Elizabeth F. Churchill
Elizabeth F. Churchill | |
---|---|
Born | Calcutta, India |
Residence | San Francisco, California |
Citizenship | American |
Nationality | British |
Fields |
Human-computer Interaction Cognitive Science Experimental Psychology Artificial Intelligence |
Institutions | eBay |
Alma mater | University of Cambridge |
Doctoral advisor | Richard Young, Thomas Green |
Other academic advisors | Thomas P. Moran |
Known for |
Feminism and HCI, Public and Situated Displays, Embodied Conversational Agents |
Notable awards | ACM Distinguished Scientist |
Elizabeth Frances Churchill is a British American psychologist specializing in human-computer interaction (HCI) and social computing. She is the Executive Vice President of ACM SIGCHI and is the Director of Human Computer Interaction at eBay.
Background
Churchill was born in Calcutta, India and moved to Newcastle upon Tyne in her early childhood. She gained a B.Sc. in Experimental Psychology and a M.S. in Knowledge Based Systems from Sussex University in the United Kingdom where she worked on Soar simulations.[1] After completing a Ph.D. (1994) from the University of Cambridge, she joined University of Nottingham as a Postdoc. In 1997, she moved to California, United States to join FXPAL where she formed and lead their Social Computing Group. In 2004, Churchill joined Palo Alto Research Center (PARC). She joined Yahoo! in 2006 as a Principal Research Scientist where she formed and lead the Internet Experiences Group in the Microeconomics and Social Systems division of Yahoo! Labs. Her group and research was multidisciplinary, addressing the intersection of computer science, cognitive and social psychology, design science, neuroscience, analytics, and anthropology. She is currently Director of Human Computer Interaction for eBay Research Labs in San Jose, CA. In 2009, she was elected as the Executive Vice President of ACM SIGCHI on a joint ballot with Gerrit van der Veer, SIGCHI's president.
Research
Churchill is known for her work on Embodied Conversational Agents and co-edited a [2] book of the same name, an area of HCI which uses computer generated embodied agents together with a model of gesture and facial expression to enable face-to-face speech communication with people. She is also known for her work on public displays and installations.[3] In 2011, she co-edited a special journal issue on Feminism and HCI[4] with Shaowen Bardzell at Indiana University Bloomington.
Academic Work
Churchill has chaired and run the technical program in several top conferences and publishes regularly in top-tier academic journals and conferences in computer science, human-computer interaction, sociology, and related fields. Her work has appeared in various newspapers and magazines around the world including Scientific American[5] and SFGate.[6]
References
- ↑ Churchill, E.F., Young, R.M. (1991). "Modelling Representations of Device Knowledge in Soar". In Steels, Luc, Smith, Barbara. Proceedings of AISB '91. Springer-Verlag.

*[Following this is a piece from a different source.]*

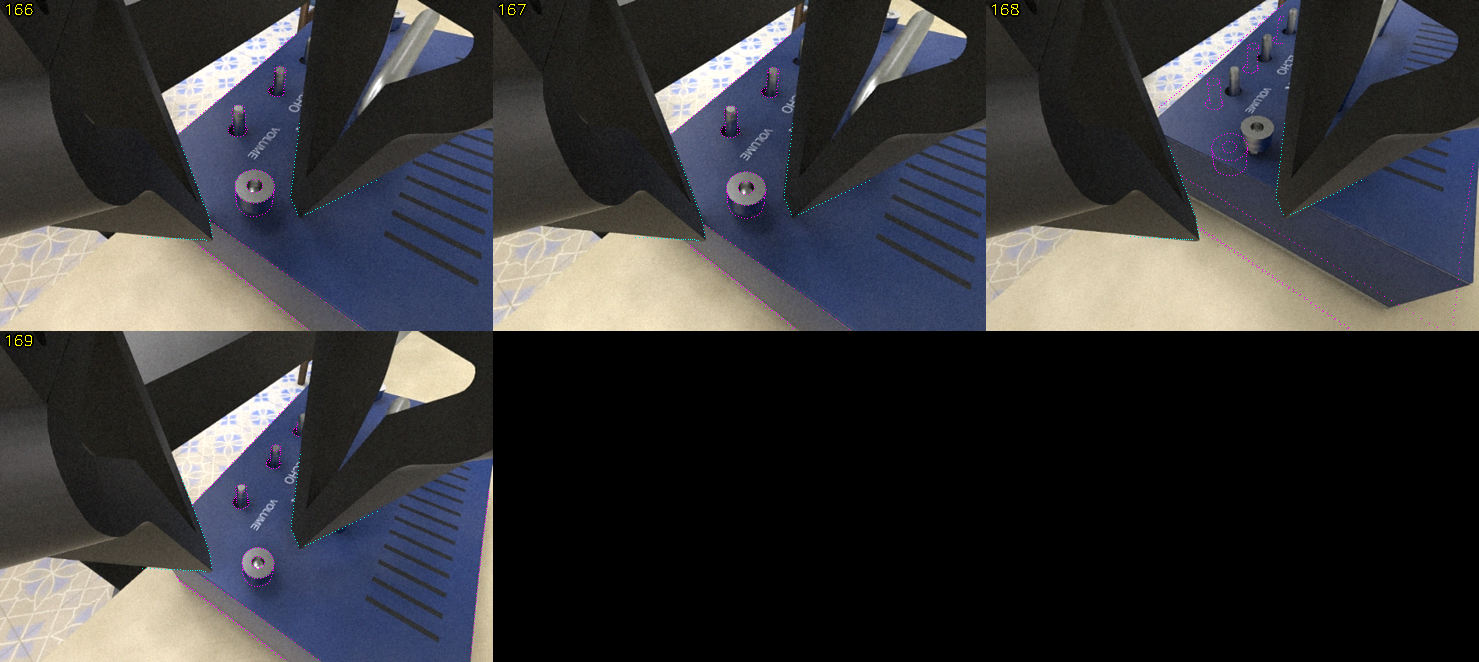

- ↑ Cassell, J., Sullivan J., Prevost, S., Churchill, E. F. (2000). Embodied Conversational Agents. Cambridge, MA, USA: MIT Press.
- ↑ O'Hara, K., Perry, M.,Churchill, E.F., Russell, D. (2003). Public and Situated Displays. Kluwer Academic Publishers.
- ↑ Bardzell, Shaowen, Churchill, Elizabeth F. (September 2011). "Feminism and HCI: New Perspectives". Interacting with Computers 23 (5). doi:10.1016/S0953-5438(11)00089-0.
- ↑ Greenemeier, Larry (September 29, 2010). "Sentiment-sensing software could aid in weeding hostile online comments". Scientific American. Retrieved March 19, 2012.
- ↑ Temple, James (January 11, 2010). "Social science meets computer science at Yahoo". SF Gate. Retrieved March 19, 2012.